CarolAnn and I recently cleaned the tool shed out back and evicted three rats in the process. We went to Lowe’s to get rat traps but disagreed on what kind to get. I wanted a quick kill. She wanted the kind that would stick to a rat’s feet and hold them until we could throw them in the trash because, as she rightly reminded me, the snap traps don’t always work. The rats are wily, they grab the bait and make a clean getaway. The sticky traps are a certain though torturous death sentence.
In the end my emotional sensitivity won out. She loves that about me, though she doesn’t agree. We didn’t buy either. I guess I’ll have to depend on the dogs to solve the problem.
When I was a boy my dad used to take me fishing but it upset me to hook a fish, yank it out of its home and eat it. Once Dad took me rabbit hunting in Wyoming because that’s what he did when he was my age growing up in Wyoming. He gave me a rifle, we found rabbits and I intentionally fired to miss.
I can’t face the idea of killing a creature just because it wandered into our garage or even our home. I don’t like rats or spiders but I also don’t see that I have a right to kill them. I told CarolAnn, who comes from a family of hunters, that this extreme sensitivity comes from my childhood when I fired a slingshot at a bird on a fence. I actually killed the thing, I told her. It destroyed me.
Now I doubt it happened.
Research has proven than human memories are highly fluid. The events we remember as sure as we know our names are actually reconstructed from bits and pieces of actual experience mixed with impressions from any number of sources pieced together by our emotions and imaginations. (For more fascinating insight, see the link at the bottom of this post.)
Lately I’ve been binge watching the old Andy Griffith show from my childhood and I came across this powerful scene.
I suddenly doubt that I actually killed a bird with my slingshot. I think I’ve been channeling Opie for 60 years.
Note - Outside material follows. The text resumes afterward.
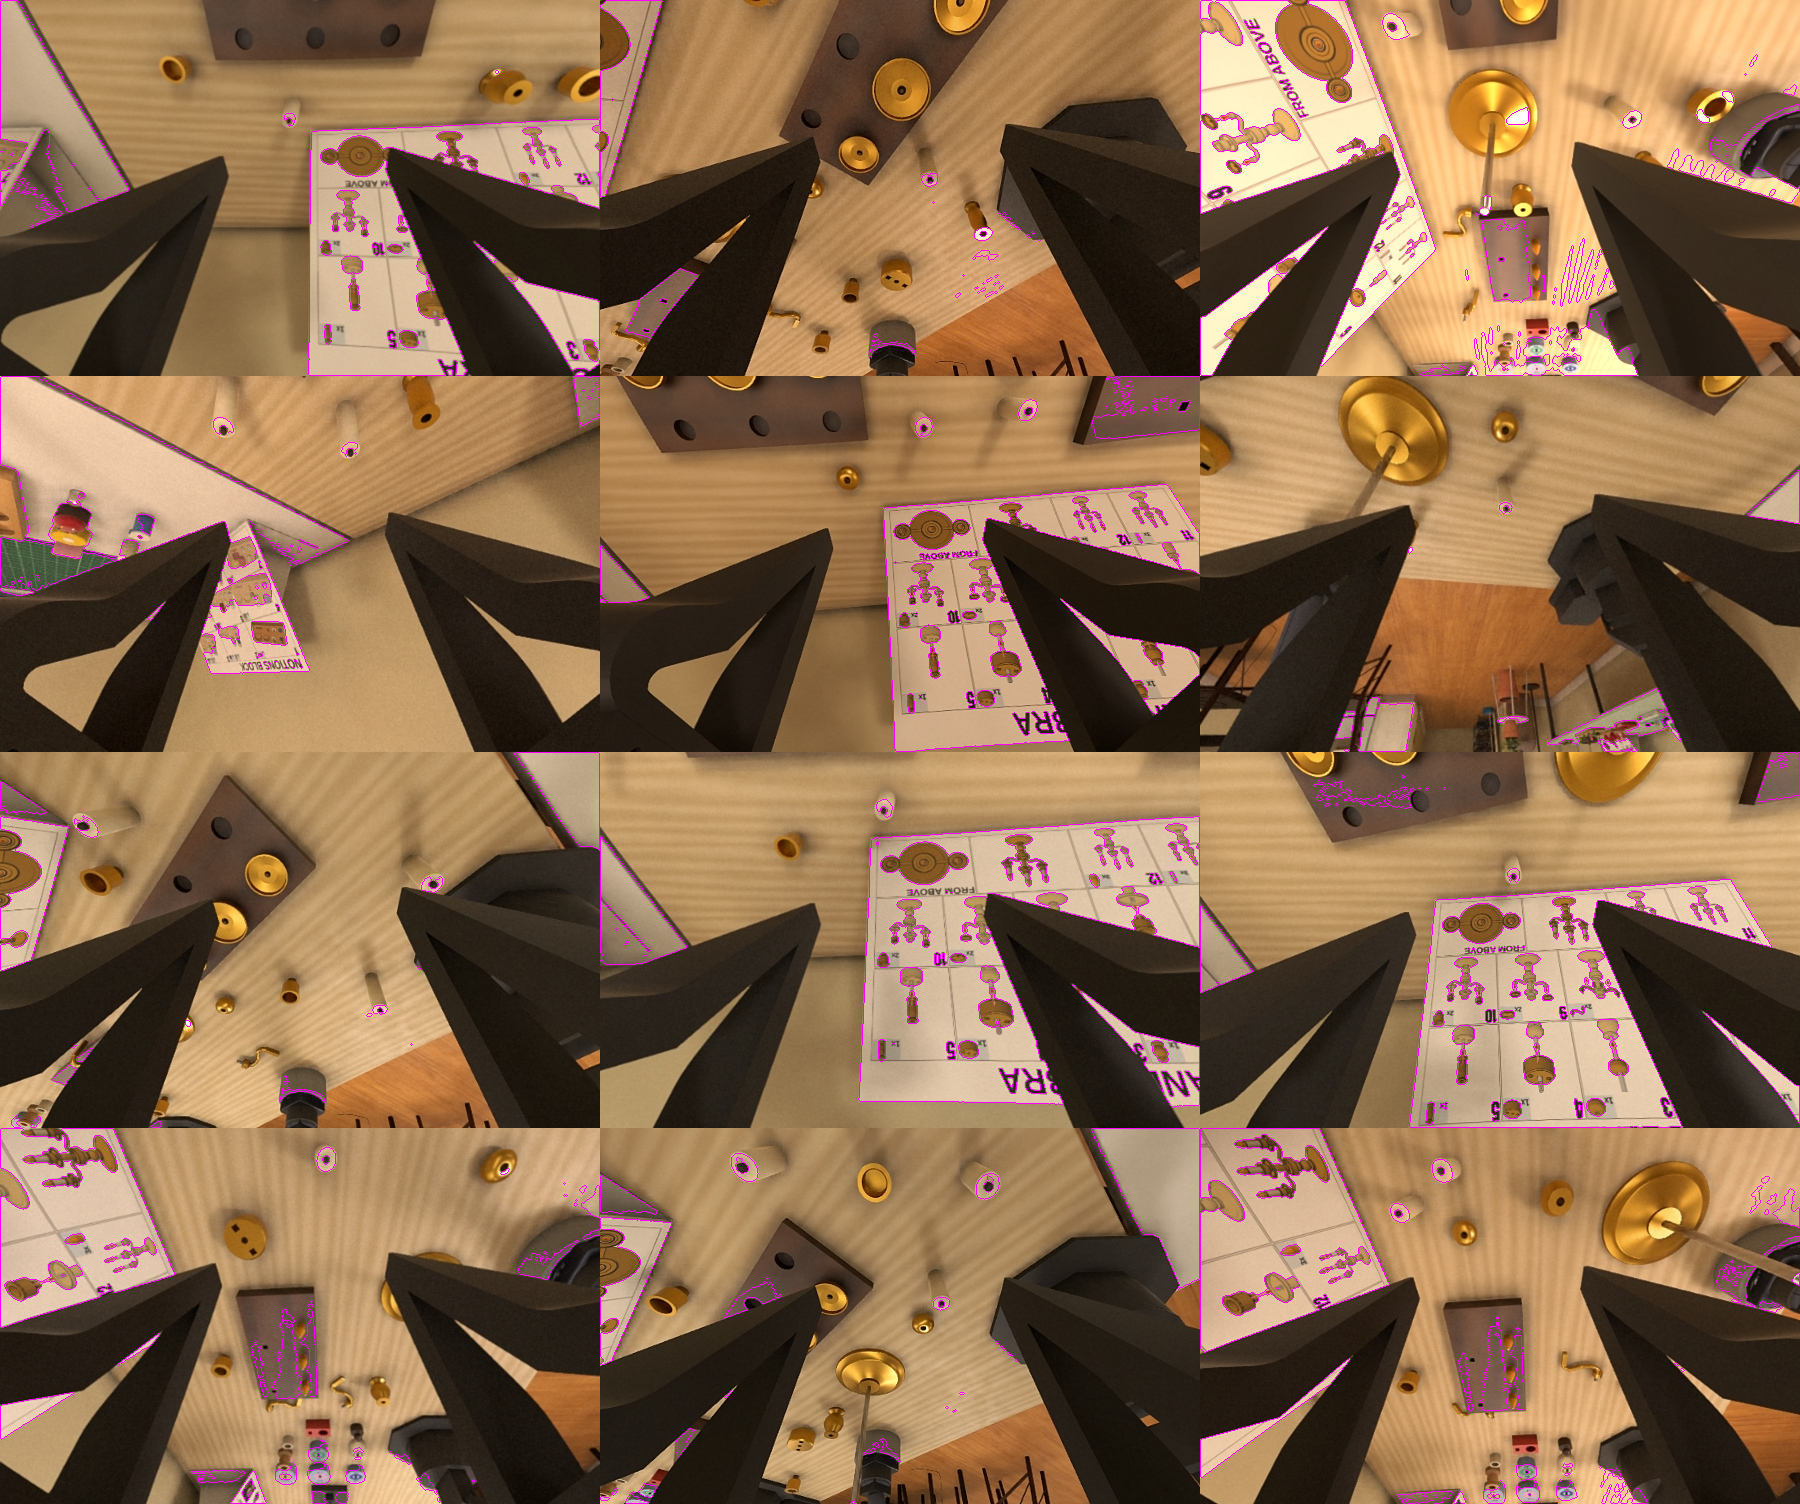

Doesn’t matter. It’s why I stopped fishing decades ago. I’m not going to start again now. I still won’t torture a rat simply because it wandered into our declared space. I’ll continue to carry spiders outside on a piece of paper.
Yes, I’m a hypocrite but I’m not sorry or embarrassed. I love eating meat and fish; I have no problem with hunters and people who fish. I just can’t do it myself.
Opie’s pain is mine.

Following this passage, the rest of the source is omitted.